Добьемся мы освобожденья
Своею собственной рукой.
Да, удивительным городом был Петроград девятнадцатого года. А к вечеру двенадцатого мая Женя Федченко на своем чудном велосипеде оказался одной из его самых неожиданных диковинок. Он пересек город вдоль, из конца в конец. Многие видели его. Многие ему поразились. Сам же он не поражался теперь почти ничему. Он ко всему привык.
Ранним вечером он медленно ехал по бесконечному Шлиссельбургскому проспекту. Справа тянулись глухие красные стены складов. Слева шли ряды домов.
Недалеко от Обводного канала, там, где между зданиями видна Нева, он заметил возле панели дохлую лошадь. Несколько озабоченных людей, ловко действуя большими ножами, уже снимали с нее шкуру. Рядом стояла покрытая какой-то ветошкой тележка, а две или три тетеньки с корзинами сидели поодаль на краю тротуара, следя за их работой. Женя проехал мимо; никто даже не посмотрел ему вслед: все были заняты. Он миновал мостик через речку Монастырку — за ней едва зеленело одичавшее кладбище лавры, — свернул влево и, еле двигая ногами, выехал сначала на Старо-Невский, потом к громоздкому царю Александру Третьему, сидящему на бегемотообразной лошади среди площади перед вокзалом, и, наконец, на Невский возле Знаменской церкви.
Солнце уже опускалось за дома — где-то там, в конце великолепного проспекта, левее Адмиралтейства.

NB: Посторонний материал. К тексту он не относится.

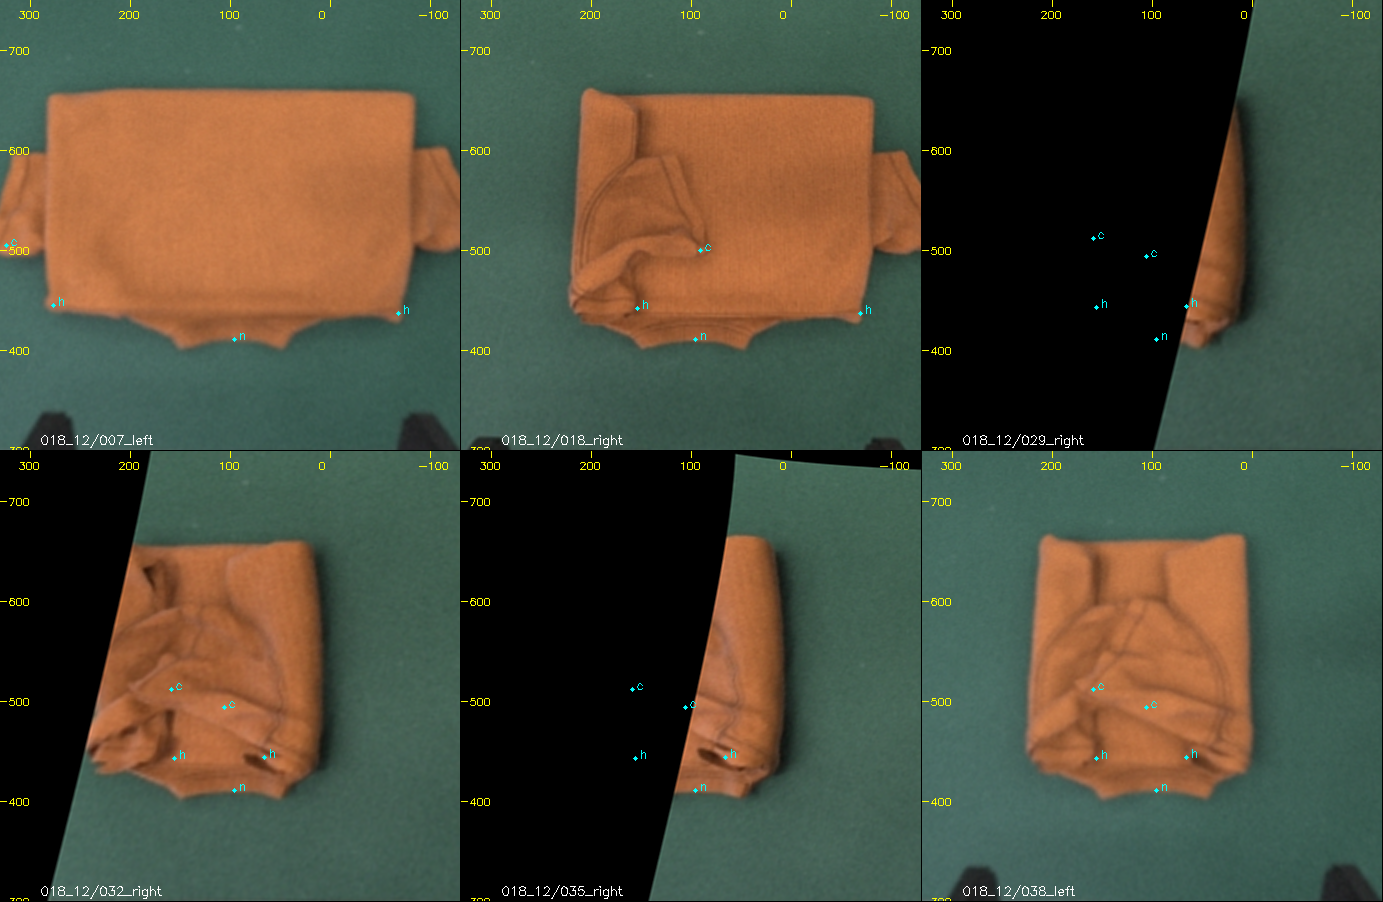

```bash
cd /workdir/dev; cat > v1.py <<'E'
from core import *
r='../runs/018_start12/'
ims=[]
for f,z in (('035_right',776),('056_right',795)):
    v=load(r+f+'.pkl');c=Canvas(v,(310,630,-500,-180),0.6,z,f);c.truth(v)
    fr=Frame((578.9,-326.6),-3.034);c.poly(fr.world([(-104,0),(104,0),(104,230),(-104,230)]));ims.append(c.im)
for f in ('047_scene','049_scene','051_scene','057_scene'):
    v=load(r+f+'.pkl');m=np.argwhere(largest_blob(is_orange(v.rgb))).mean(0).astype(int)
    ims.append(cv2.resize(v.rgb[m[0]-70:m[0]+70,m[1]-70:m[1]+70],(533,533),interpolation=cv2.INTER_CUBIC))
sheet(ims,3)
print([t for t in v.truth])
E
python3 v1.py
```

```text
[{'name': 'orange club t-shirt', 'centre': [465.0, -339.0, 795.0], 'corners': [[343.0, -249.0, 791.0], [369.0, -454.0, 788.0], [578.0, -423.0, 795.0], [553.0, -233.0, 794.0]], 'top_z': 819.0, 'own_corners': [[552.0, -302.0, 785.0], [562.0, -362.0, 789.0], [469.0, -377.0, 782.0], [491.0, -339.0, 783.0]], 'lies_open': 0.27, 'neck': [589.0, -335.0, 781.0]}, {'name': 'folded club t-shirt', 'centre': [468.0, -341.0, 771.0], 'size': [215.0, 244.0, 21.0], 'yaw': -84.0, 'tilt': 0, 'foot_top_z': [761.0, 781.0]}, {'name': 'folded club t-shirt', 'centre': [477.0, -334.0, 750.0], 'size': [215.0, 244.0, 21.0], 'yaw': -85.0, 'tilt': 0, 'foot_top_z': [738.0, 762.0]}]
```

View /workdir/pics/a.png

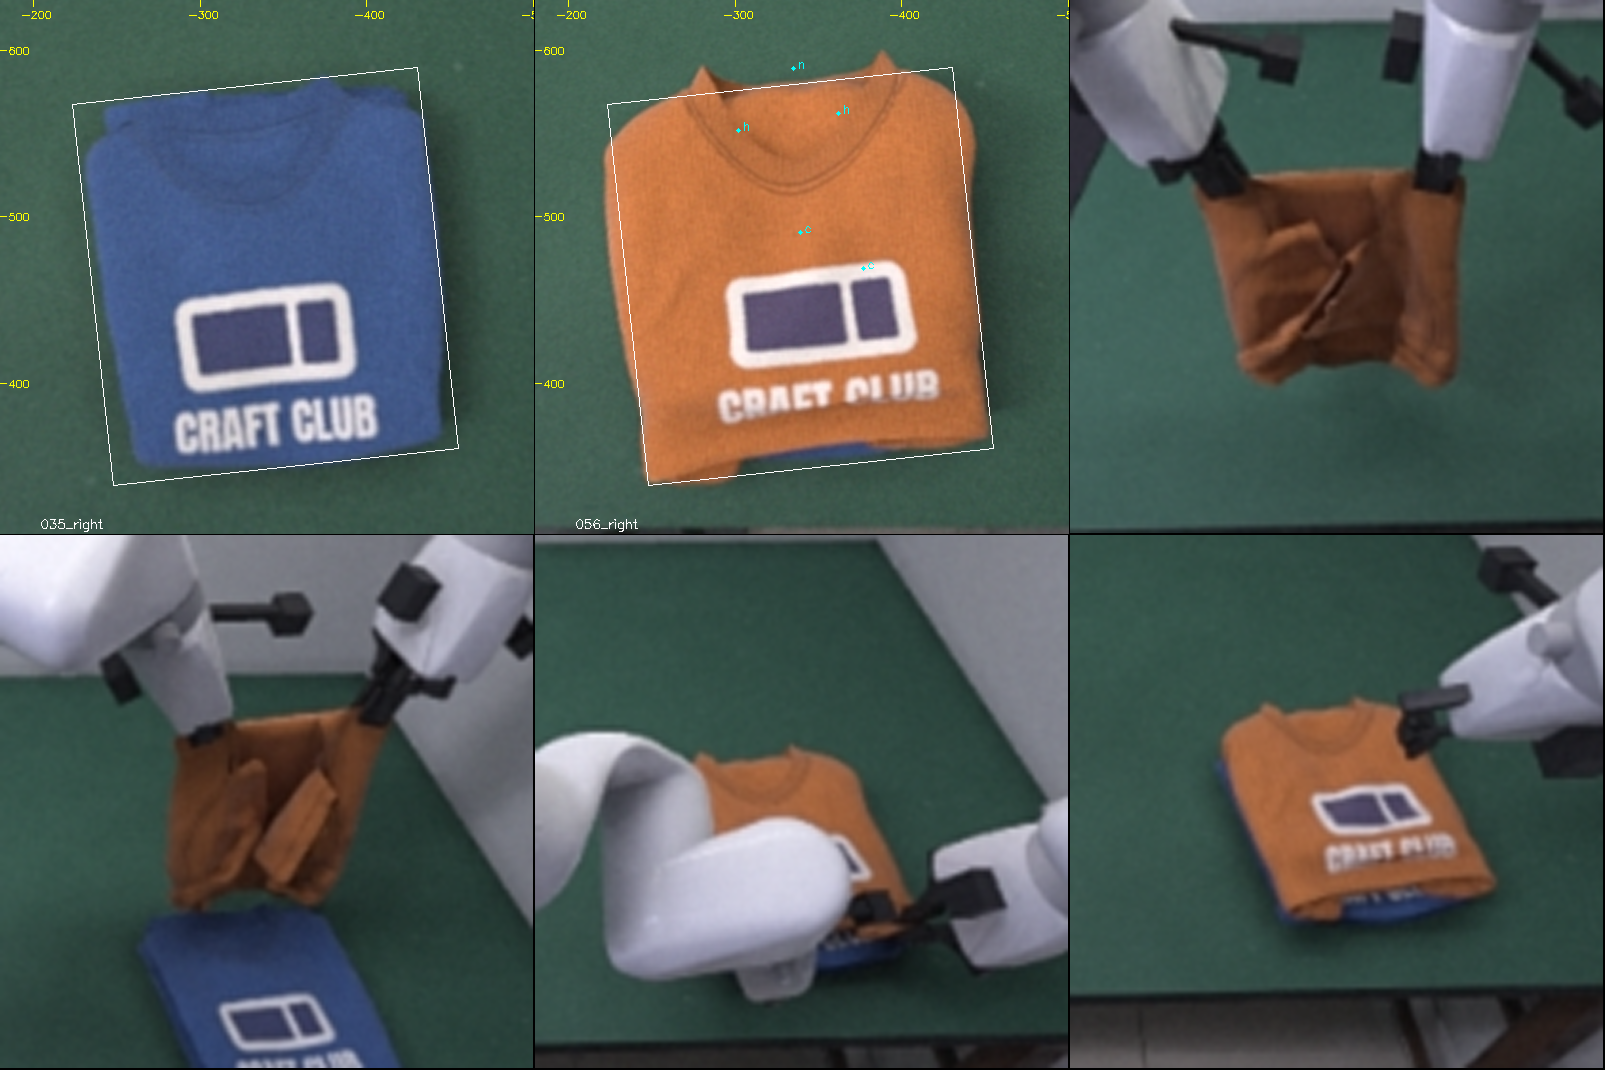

Вдоль улицы, между трамвайными рельсами, то там, то сям лежали рядами высокие кучи мусора. Кое-где неизвестные граждане деловито скидывали такой же мусор на торцы с двухколесных тележек и тачек: его свозили сюда в те дни со всех ближних кварталов, из всех дворов; ночью подъезжали грузовые трамваи и забирали все это на свалки.
У домовых ворот, освещенные вечерним солнышком, сидели на скамейках люди, больше пожилые: они «дежурили». У некоторых за спинами небрежно висели на веревочках допотопные винтовки Бердана, другие были безоружны. Одни неторопливо беседовали друг с другом, другие важно читали газеты, третьи, откинувшись, облокотясь на ближние тумбы, мечтали, глядя на розовые облачка; но все делали что-нибудь.
Женщины что-то шили. На панелях девчонки рисовали кусками штукатурки хитроумные решетки для «классов». У Литейного довольно шумная ватага подростков играла в футбол мячом, сделанным, очевидно, из тряпок.